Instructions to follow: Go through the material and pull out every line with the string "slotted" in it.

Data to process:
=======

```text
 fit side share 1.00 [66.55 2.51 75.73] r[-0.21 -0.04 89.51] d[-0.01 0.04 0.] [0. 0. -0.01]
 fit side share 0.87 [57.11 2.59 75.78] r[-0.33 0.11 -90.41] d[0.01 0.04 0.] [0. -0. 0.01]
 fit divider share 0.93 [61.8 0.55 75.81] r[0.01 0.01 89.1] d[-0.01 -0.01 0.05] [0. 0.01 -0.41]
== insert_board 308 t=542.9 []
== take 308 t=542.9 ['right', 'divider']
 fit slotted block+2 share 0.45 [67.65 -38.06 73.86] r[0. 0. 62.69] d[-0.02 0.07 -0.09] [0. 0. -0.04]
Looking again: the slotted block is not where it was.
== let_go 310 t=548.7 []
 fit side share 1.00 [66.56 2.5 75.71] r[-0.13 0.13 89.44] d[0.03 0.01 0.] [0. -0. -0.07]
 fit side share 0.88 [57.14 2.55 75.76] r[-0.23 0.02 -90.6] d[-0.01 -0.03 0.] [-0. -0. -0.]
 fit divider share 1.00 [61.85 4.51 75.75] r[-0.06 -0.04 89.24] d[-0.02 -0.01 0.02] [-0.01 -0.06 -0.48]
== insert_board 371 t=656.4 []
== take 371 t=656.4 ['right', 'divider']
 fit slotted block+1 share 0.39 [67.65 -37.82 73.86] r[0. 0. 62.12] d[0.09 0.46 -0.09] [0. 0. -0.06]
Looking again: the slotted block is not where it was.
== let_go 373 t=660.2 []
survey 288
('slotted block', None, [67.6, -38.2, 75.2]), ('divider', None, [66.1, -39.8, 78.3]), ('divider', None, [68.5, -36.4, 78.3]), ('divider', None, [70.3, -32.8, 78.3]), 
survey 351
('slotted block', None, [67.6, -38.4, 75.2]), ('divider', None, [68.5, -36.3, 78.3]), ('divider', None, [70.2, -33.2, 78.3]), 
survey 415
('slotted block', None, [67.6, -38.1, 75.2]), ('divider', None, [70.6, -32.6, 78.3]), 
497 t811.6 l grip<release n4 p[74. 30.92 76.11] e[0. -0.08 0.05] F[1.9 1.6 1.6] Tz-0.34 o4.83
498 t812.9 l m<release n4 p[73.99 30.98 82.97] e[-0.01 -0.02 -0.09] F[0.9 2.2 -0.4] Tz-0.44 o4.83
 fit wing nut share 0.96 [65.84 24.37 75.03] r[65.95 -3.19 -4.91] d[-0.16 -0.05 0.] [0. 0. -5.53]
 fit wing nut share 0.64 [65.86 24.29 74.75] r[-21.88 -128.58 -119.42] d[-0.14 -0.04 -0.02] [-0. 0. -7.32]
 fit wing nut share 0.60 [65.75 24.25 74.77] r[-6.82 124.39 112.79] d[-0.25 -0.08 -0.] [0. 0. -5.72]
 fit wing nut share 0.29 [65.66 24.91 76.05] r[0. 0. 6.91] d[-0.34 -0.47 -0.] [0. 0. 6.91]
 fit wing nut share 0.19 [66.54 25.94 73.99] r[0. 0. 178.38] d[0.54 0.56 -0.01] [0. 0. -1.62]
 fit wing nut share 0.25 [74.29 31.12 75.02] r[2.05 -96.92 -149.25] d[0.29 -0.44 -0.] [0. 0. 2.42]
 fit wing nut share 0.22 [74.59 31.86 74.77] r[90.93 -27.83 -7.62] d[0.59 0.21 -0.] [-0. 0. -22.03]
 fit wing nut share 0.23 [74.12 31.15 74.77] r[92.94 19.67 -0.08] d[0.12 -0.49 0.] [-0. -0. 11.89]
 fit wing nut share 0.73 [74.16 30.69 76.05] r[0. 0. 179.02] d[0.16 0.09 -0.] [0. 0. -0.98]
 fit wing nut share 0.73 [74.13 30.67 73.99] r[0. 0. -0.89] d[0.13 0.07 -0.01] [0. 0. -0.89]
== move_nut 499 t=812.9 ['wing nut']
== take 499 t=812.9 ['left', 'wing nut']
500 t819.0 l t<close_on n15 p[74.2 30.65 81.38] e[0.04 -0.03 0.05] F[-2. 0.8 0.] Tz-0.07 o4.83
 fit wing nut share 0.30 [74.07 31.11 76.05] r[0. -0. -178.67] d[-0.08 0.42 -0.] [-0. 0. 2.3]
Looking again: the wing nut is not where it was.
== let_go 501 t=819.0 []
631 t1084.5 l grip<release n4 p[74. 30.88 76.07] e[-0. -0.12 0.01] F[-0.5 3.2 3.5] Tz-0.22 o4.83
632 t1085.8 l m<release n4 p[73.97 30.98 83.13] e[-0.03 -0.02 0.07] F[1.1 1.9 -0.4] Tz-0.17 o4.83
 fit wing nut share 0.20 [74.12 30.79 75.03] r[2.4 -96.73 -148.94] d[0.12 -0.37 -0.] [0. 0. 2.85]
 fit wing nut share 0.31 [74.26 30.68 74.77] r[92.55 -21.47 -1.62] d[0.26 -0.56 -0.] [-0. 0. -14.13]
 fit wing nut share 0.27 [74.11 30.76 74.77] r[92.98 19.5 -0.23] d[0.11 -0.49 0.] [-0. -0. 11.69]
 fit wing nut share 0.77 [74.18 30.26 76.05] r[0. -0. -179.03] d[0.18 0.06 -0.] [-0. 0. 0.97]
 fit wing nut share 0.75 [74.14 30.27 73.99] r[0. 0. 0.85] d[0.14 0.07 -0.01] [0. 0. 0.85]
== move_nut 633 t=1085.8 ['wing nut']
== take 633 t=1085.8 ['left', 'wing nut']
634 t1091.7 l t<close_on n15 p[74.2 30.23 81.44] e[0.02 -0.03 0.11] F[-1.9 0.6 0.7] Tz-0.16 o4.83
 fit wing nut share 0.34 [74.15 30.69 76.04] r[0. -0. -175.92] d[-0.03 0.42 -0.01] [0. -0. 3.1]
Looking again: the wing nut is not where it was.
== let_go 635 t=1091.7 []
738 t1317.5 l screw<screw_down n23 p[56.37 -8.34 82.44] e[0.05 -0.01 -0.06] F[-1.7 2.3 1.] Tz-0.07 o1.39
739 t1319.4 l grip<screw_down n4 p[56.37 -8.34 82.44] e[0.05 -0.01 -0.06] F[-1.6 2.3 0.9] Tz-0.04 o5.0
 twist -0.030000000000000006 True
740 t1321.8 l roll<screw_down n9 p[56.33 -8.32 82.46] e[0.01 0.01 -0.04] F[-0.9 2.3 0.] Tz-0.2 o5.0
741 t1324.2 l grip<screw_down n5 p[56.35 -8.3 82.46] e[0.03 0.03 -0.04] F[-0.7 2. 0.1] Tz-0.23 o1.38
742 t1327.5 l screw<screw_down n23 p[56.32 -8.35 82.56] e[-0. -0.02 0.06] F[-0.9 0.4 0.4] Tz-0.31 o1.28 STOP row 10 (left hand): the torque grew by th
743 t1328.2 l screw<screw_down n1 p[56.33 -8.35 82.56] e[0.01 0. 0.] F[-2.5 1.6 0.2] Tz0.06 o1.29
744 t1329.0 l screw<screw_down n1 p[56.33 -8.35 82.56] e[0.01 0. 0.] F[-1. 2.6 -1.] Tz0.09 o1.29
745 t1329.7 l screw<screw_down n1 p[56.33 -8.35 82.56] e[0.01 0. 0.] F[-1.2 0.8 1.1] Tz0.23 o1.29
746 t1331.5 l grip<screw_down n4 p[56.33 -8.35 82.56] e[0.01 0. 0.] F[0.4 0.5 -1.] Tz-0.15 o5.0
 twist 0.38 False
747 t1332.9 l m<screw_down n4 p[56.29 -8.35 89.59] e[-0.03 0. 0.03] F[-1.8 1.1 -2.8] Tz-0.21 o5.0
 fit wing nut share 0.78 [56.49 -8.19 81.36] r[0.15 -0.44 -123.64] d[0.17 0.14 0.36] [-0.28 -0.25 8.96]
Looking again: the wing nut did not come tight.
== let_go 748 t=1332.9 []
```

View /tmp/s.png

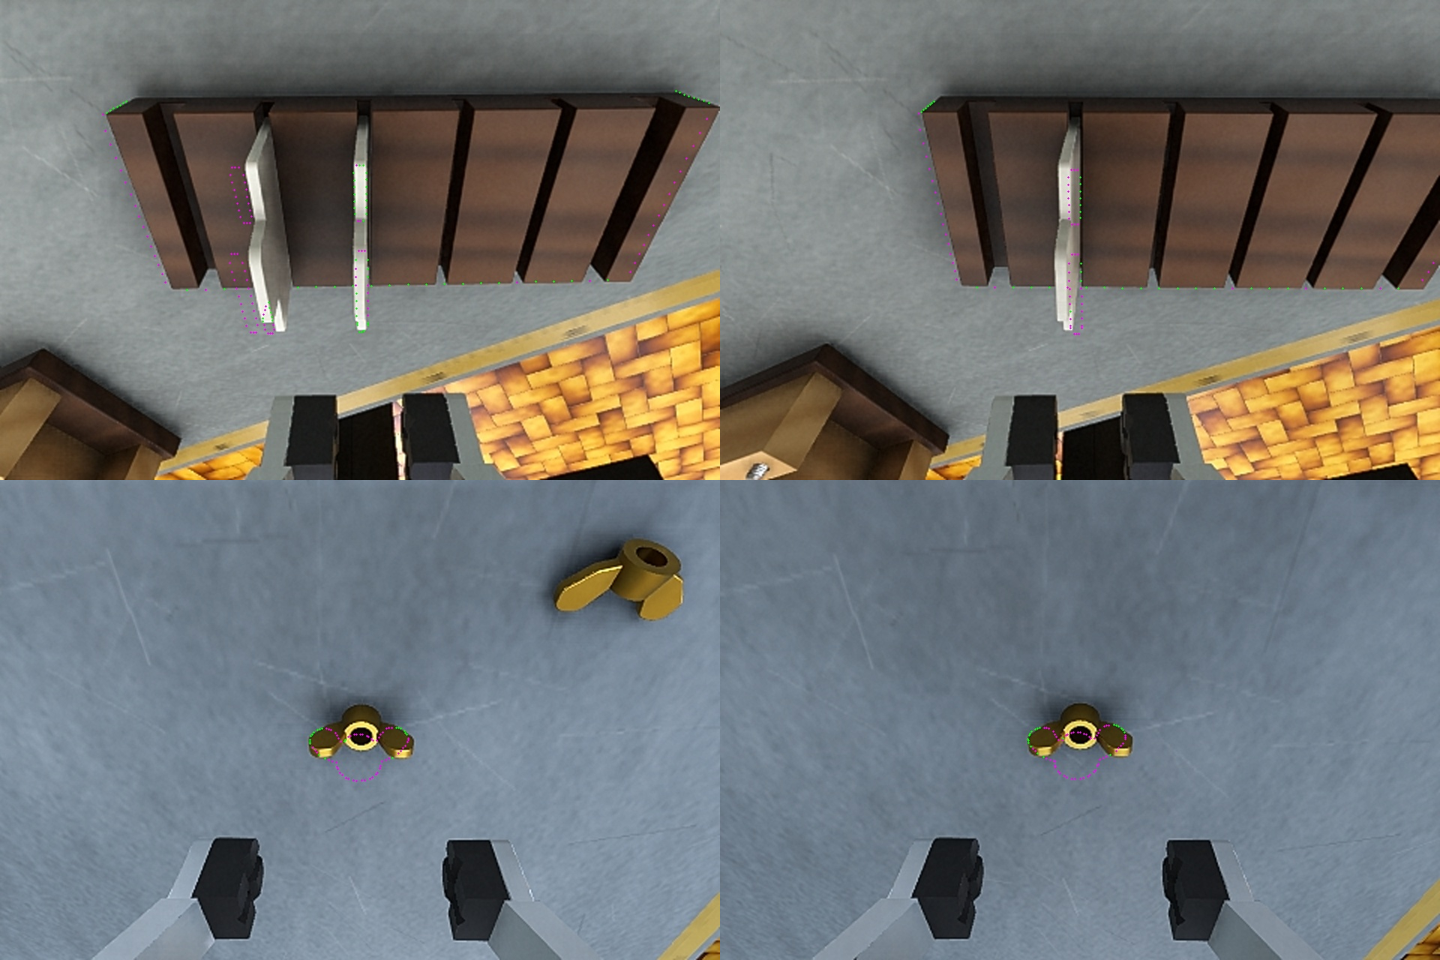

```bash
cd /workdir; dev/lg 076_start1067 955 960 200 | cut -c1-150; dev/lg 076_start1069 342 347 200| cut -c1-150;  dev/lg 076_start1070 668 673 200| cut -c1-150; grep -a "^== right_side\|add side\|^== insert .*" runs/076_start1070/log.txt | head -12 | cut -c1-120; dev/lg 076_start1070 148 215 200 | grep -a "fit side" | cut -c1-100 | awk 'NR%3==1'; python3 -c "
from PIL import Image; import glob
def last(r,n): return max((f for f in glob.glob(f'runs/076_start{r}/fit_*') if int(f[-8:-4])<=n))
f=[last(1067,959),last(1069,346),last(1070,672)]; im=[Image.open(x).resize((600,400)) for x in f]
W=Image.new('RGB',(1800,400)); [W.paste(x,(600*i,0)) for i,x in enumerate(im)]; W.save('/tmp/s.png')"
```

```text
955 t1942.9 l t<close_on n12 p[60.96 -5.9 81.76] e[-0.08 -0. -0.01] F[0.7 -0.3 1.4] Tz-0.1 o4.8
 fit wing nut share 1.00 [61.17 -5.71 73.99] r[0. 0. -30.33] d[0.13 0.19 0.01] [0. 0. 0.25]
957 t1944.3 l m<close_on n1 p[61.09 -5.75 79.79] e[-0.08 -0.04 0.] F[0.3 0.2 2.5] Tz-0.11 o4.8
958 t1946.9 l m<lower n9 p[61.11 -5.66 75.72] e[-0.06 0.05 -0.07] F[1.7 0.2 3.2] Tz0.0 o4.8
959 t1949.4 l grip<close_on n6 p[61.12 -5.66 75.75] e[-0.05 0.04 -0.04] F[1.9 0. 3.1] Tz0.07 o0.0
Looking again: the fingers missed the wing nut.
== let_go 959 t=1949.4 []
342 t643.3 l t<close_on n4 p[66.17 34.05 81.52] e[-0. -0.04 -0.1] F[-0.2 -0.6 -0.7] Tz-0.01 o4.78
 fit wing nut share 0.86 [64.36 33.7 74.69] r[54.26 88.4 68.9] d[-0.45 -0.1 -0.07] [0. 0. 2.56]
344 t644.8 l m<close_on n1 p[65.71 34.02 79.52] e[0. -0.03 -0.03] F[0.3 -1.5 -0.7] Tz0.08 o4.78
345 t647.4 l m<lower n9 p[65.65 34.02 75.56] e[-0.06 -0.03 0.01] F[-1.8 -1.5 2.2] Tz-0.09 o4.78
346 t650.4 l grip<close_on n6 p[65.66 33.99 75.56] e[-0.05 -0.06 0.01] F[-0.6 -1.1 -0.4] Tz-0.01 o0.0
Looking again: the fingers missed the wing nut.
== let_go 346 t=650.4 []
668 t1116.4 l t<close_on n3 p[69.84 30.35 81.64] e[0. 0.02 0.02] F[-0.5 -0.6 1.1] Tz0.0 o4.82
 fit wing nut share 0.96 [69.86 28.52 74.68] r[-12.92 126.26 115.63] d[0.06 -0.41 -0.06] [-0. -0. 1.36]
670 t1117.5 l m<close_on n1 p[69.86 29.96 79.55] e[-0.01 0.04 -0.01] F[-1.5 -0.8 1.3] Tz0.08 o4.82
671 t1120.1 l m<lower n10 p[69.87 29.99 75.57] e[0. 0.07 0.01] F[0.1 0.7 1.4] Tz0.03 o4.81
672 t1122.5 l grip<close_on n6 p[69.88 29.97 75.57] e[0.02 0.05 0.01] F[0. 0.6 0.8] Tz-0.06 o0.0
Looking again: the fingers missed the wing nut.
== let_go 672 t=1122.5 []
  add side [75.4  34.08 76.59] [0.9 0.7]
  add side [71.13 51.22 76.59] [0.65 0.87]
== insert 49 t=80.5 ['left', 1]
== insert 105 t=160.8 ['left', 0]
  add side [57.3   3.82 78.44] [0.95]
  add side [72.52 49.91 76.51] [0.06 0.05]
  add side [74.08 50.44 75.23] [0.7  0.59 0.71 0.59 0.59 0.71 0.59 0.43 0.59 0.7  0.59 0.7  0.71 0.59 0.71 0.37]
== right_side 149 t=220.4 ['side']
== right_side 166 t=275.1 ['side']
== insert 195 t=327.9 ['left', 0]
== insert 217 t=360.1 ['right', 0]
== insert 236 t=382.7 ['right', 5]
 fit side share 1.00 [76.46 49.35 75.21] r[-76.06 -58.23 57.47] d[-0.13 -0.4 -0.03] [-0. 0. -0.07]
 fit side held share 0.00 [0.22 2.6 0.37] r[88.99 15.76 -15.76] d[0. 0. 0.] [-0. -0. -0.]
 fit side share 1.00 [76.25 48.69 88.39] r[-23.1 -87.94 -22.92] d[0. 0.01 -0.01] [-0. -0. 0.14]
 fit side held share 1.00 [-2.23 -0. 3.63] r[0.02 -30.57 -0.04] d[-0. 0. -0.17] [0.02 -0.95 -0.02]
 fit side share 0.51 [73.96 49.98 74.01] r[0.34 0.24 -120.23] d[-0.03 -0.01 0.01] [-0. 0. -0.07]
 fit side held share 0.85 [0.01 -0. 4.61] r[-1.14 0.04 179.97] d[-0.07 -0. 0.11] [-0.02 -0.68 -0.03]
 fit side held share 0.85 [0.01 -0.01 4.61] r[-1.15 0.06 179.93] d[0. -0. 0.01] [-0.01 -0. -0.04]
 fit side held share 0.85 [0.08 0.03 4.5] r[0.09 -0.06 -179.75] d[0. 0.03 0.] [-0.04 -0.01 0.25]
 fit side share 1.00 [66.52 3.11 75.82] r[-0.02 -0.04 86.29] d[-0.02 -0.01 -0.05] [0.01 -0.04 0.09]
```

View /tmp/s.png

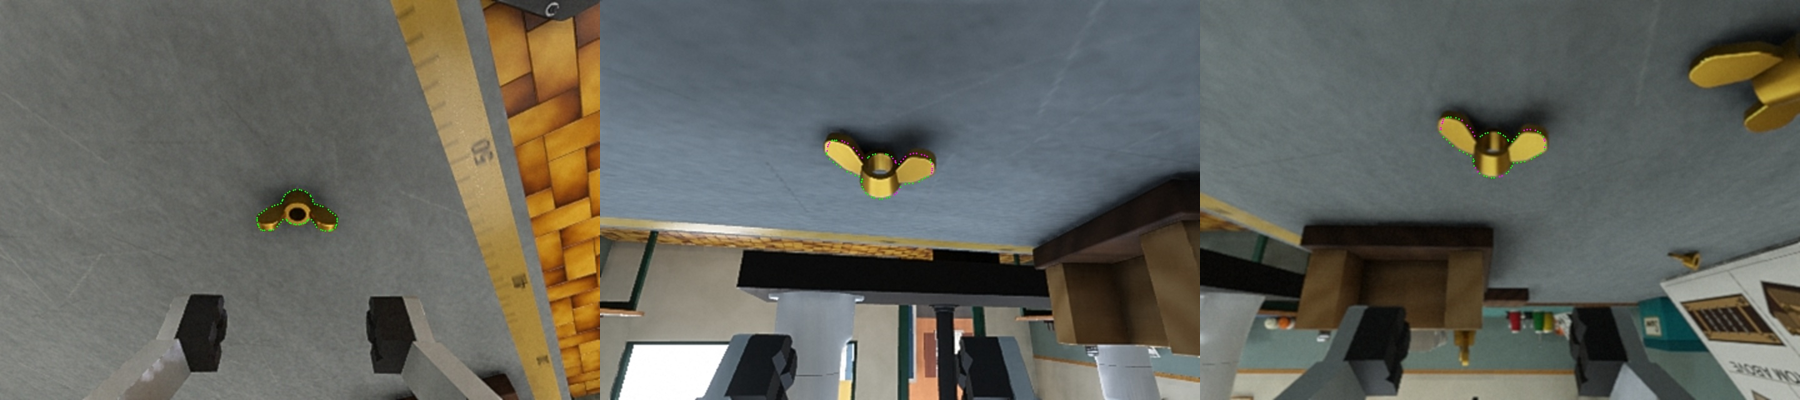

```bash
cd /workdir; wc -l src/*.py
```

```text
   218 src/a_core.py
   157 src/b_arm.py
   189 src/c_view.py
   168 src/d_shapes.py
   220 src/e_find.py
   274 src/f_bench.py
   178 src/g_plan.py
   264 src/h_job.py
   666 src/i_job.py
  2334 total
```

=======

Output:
 fit slotted block+2 share 0.45 [67.65 -38.06 73.86] r[0. 0. 62.69] d[-0.02 0.07 -0.09] [0. 0. -0.04]
Looking again: the slotted block is not where it was.
 fit slotted block+1 share 0.39 [67.65 -37.82 73.86] r[0. 0. 62.12] d[0.09 0.46 -0.09] [0. 0. -0.06]
Looking again: the slotted block is not where it was.
('slotted block', None, [67.6, -38.2, 75.2]), ('divider', None, [66.1, -39.8, 78.3]), ('divider', None, [68.5, -36.4, 78.3]), ('divider', None, [70.3, -32.8, 78.3]), 
('slotted block', None, [67.6, -38.4, 75.2]), ('divider', None, [68.5, -36.3, 78.3]), ('divider', None, [70.2, -33.2, 78.3]), 
('slotted block', None, [67.6, -38.1, 75.2]), ('divider', None, [70.6, -32.6, 78.3]), 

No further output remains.